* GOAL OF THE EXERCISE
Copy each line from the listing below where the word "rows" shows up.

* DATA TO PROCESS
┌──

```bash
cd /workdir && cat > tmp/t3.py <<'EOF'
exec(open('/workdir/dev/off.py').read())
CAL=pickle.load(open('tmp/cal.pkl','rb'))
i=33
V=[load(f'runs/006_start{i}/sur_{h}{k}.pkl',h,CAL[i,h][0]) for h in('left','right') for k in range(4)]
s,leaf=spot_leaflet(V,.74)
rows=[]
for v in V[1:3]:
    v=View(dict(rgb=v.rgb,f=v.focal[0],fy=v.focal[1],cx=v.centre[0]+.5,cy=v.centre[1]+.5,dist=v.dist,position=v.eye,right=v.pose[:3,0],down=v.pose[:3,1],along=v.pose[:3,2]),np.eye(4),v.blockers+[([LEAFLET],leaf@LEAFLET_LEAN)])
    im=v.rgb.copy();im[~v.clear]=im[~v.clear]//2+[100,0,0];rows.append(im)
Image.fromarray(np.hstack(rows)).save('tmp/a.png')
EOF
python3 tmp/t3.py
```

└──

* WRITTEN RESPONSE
rows=[]
    im=v.rgb.copy();im[~v.clear]=im[~v.clear]//2+[100,0,0];rows.append(im)
Image.fromarray(np.hstack(rows)).save('tmp/a.png')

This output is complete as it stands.